Lampedusa e le Pelagie sono anche questo, lo scrigno naturale di un inestimabile tesoro legato al mare. Volàno per un turismo sostenibile, attento all’ambiente, importante per l’economia dell’isola. L’obiettivo è quello di promuoverlo sempre di più. Le sue acque cristalline e mai troppo affollate, l’incredibile biodiversità, sono l’ideale per le immersioni e per lo snorkeling praticamente con qualsiasi condizione climatica, grazie anche all’interessante fondo marino dove è possibile incontrare qualsiasi tipo di pesce. Il punto più famoso in cui poter fare snorkeling è la “spiaggia dei conigli”, conosciuta e frequentata da tutti. Ma qualcosa di più particolare, è “Mare Morto”, una caletta ricca di grotte e insenature che accolgono numerose specie di flora marina. Altri punti da visitare sono Cala Creta (bellissimo il giardino arabo del Borgo) e Cala Pisana, con numerosi pesci in banchi, Cala Francese, Cala Maluk, Cala Spugne e Cala Galera, che ospitano sia flora che fauna marina da poter ammirare; a proposito di acque turchesi e bellissimo fondale, doverosa la menzione speciale per Cala Pulcino, davvero da non perdere. Per i più preparati e capaci, nella zona di Taccio Vecchio (parte nord dell’isola) si accede a una grotta profonda otto metri, dalle limpide acque blu-turchesi con una gola secca, profonda circa 30 metri, dove con un po’di fortuna si possono scorgere, nascosti tra le insenature, dentici e cernie.

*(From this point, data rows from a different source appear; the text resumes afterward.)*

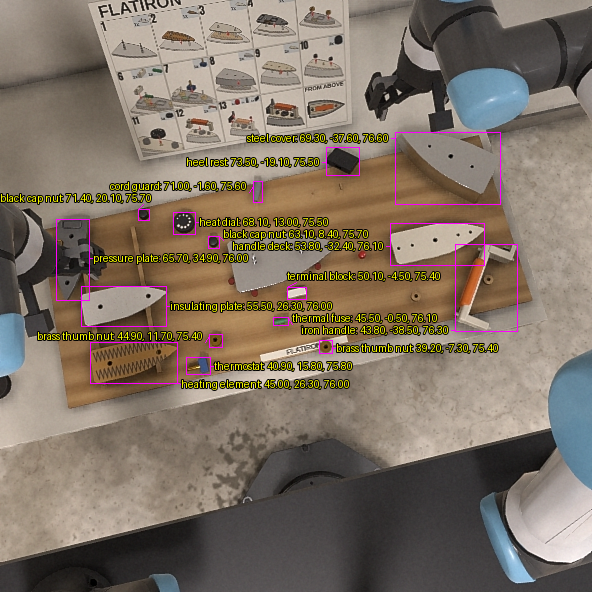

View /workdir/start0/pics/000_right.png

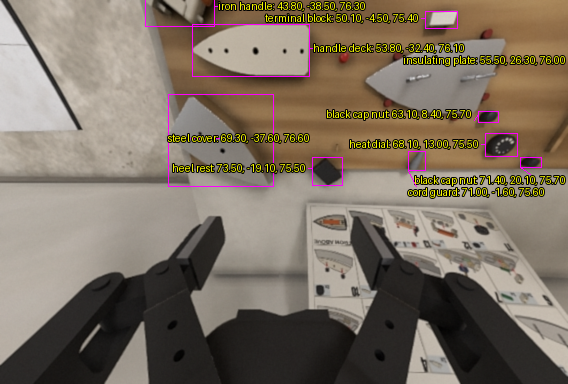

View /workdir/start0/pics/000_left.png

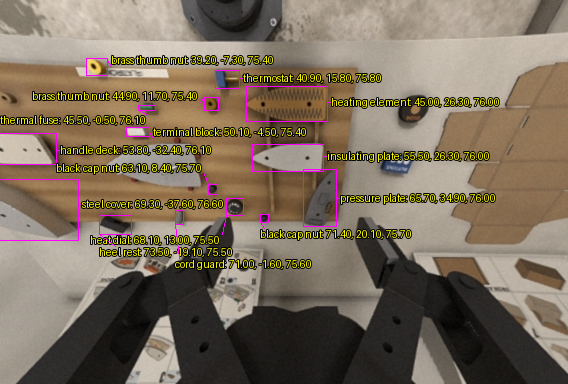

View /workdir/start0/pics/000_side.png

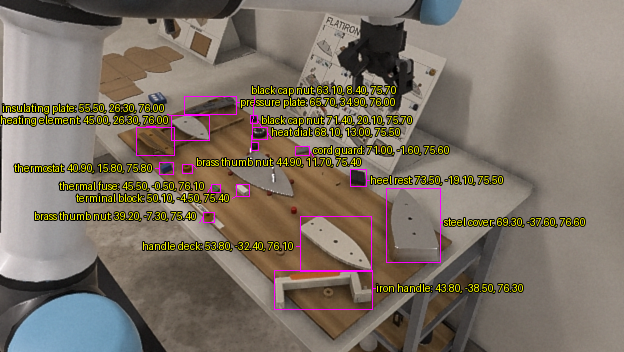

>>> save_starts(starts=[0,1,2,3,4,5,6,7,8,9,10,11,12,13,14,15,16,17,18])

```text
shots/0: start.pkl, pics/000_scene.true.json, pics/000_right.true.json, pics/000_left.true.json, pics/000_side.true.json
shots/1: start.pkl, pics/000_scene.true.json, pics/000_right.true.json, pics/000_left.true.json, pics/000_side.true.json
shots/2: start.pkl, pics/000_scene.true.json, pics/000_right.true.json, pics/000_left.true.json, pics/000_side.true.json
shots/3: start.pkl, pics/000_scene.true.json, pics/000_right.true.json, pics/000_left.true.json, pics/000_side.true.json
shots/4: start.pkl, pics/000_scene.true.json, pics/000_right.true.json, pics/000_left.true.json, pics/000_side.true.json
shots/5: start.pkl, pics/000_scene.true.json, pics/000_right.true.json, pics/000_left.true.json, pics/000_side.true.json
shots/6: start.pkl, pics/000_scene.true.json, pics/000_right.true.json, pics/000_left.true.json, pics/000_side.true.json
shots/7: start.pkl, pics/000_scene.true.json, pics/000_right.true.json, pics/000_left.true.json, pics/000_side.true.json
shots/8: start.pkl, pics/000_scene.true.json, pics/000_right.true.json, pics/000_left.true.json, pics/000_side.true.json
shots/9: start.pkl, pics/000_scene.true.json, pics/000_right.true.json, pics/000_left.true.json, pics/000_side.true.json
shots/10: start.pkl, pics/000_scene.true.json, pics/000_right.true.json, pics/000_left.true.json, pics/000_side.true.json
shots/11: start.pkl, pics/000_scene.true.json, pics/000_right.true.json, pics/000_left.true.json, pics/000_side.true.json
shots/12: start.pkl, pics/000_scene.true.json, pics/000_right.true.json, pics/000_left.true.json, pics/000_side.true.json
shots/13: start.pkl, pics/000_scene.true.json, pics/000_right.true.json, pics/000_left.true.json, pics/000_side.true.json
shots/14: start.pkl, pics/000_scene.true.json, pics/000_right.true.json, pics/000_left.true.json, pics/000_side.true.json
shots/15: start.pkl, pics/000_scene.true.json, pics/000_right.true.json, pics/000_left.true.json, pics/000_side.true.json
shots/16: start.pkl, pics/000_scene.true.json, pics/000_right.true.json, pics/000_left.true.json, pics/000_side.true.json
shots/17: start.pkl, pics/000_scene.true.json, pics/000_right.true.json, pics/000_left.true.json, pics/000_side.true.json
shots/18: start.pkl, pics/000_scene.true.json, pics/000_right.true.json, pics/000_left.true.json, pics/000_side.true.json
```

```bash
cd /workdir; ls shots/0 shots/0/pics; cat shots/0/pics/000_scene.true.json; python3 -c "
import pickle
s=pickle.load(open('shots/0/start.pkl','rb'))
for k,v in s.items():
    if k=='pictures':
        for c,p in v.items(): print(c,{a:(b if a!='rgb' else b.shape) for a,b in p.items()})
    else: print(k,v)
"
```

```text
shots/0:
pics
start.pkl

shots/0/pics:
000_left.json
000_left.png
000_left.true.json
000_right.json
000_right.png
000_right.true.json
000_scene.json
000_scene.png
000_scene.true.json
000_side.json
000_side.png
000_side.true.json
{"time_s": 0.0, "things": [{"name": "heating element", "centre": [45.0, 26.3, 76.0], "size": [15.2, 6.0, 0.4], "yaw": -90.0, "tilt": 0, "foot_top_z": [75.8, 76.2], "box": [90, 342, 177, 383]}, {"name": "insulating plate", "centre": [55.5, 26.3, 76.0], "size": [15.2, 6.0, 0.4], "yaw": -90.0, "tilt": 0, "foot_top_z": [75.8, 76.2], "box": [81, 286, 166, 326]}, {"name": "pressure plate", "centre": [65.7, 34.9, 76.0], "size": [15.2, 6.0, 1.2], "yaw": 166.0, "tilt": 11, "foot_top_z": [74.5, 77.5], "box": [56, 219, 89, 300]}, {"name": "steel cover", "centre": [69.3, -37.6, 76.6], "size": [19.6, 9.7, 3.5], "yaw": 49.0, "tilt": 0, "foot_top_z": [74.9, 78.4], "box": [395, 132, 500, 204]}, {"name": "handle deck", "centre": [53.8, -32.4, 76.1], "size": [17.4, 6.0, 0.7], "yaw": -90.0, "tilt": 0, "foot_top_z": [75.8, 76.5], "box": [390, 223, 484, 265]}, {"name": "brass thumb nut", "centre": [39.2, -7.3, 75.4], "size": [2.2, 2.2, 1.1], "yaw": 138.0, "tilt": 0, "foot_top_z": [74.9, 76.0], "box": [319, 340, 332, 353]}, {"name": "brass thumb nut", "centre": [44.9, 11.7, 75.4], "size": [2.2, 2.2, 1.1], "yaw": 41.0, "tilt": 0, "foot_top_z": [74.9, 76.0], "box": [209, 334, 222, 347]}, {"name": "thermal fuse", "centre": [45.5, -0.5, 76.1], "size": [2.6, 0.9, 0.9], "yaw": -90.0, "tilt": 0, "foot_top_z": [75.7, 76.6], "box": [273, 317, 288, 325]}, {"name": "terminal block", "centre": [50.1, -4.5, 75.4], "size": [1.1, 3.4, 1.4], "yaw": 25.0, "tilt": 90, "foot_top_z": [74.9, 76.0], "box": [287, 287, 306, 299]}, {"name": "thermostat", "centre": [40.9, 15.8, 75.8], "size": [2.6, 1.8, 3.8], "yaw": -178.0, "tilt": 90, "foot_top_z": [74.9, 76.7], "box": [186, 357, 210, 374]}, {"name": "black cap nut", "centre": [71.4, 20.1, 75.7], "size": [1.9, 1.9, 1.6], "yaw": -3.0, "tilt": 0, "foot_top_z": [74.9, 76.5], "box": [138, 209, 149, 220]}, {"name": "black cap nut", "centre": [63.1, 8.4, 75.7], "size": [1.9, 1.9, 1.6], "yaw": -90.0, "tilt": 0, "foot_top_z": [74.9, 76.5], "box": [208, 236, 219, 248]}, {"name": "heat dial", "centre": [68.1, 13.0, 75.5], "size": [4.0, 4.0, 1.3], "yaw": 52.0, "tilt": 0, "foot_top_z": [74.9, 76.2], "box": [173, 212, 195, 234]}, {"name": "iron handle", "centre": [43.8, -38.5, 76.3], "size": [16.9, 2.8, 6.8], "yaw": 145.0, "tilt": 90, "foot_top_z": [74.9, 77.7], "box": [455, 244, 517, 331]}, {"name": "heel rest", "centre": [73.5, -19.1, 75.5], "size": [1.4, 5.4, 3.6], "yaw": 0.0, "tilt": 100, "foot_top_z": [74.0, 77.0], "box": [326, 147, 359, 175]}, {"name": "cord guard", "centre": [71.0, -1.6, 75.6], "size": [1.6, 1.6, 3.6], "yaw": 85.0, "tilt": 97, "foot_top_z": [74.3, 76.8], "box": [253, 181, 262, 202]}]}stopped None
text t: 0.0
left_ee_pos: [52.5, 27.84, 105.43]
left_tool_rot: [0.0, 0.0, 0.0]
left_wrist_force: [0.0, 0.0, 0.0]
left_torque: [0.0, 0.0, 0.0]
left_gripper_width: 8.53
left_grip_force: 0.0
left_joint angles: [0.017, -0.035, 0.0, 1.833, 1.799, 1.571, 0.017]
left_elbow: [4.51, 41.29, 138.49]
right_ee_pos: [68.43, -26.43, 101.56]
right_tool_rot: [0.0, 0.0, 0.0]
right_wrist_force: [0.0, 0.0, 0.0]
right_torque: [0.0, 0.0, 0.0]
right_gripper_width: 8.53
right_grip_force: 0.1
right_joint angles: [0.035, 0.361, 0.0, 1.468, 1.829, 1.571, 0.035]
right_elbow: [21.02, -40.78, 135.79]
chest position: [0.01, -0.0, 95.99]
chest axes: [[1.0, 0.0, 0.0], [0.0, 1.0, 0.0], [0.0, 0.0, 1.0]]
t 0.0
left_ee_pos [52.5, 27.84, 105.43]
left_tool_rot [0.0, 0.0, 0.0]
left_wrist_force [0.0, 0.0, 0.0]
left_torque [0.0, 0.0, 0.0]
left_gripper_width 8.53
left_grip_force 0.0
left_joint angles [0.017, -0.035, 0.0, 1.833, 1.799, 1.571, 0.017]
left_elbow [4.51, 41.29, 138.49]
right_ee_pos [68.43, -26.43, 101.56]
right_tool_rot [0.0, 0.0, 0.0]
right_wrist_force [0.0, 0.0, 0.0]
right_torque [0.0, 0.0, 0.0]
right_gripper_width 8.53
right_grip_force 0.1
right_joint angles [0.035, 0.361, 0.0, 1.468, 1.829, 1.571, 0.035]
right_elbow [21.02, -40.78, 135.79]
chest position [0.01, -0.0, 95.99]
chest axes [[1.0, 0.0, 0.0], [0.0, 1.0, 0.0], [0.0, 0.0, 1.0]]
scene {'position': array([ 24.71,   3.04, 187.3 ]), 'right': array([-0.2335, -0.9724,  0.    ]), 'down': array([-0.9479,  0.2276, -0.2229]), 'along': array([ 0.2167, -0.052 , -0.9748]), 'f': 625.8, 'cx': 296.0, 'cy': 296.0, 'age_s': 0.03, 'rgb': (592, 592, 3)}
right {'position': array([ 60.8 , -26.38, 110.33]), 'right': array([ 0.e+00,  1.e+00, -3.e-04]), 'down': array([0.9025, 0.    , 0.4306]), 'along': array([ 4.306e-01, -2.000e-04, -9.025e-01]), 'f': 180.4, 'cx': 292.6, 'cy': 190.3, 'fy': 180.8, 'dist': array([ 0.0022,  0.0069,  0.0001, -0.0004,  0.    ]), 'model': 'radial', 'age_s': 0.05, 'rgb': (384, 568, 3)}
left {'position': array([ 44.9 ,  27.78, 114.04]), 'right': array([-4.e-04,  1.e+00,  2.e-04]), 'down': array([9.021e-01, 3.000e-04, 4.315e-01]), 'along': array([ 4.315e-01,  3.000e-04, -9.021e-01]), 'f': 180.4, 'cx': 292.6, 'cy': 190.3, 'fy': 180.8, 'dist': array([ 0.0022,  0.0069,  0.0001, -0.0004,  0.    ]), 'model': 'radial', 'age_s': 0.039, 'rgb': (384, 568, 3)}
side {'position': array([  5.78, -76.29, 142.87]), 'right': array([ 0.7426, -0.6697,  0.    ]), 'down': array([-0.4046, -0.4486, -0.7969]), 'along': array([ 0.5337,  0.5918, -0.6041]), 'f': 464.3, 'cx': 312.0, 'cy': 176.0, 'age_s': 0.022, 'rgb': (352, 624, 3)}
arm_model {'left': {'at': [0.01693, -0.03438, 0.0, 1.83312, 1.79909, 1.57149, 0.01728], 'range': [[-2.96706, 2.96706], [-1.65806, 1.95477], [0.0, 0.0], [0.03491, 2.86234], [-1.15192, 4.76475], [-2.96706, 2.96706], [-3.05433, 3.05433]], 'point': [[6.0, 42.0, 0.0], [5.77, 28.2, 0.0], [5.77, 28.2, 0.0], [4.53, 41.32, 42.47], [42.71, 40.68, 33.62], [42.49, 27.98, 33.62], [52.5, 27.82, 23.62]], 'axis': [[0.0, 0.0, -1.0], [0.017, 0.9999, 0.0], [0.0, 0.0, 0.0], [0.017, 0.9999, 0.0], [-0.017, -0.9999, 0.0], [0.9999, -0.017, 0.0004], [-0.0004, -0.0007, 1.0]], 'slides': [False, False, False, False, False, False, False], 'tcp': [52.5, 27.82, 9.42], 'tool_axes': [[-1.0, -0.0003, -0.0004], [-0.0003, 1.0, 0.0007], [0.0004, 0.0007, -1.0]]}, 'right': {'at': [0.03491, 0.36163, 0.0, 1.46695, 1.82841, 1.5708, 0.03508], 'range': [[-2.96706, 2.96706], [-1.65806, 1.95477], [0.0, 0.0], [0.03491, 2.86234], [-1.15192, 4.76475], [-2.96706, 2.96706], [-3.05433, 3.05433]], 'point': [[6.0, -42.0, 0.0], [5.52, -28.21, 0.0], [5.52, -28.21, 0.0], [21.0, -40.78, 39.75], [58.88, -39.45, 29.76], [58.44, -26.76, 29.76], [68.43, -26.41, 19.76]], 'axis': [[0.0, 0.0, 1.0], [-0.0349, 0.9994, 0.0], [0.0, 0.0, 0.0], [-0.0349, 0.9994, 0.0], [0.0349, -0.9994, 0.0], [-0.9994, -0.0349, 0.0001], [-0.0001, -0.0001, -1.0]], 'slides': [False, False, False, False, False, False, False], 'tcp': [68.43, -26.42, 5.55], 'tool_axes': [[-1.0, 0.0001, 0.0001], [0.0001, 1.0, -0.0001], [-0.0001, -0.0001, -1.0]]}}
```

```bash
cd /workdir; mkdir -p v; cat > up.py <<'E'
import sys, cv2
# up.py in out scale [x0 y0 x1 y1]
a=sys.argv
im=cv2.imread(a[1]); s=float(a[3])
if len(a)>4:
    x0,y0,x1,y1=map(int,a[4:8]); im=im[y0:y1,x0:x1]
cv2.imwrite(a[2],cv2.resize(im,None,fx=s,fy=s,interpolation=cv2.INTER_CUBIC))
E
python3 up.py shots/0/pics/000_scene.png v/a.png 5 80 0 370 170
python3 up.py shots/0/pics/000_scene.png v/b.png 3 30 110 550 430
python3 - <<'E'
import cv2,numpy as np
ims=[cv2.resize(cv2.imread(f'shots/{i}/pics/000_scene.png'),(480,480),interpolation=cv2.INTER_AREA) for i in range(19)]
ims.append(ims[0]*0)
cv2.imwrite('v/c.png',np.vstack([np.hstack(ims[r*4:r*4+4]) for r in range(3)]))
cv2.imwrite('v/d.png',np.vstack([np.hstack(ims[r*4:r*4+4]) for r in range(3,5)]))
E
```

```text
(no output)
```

Tra i punti dell’isola, accessibili solo tramite barca, la caletta di Grottacce e Tabaccara, dove le acque sono talmente trasparenti e cristalline da poter vedere chiaramente l’ombra delle barche ormeggiate. Dopo la giornata al mare o un bel giro dell’isola (sul catamarano “Respiro”) tutti con le gambe sotto al tavolo…

Trattandosi di terra siciliana, ma che nel corso del tempo è stata molto influenzata da altre culture, qui il cibo è davvero qualcosa di unico. Comunque, protagonista di ogni piatto della cucina lampedusana, è, senza ombra di dubbio, il pesce!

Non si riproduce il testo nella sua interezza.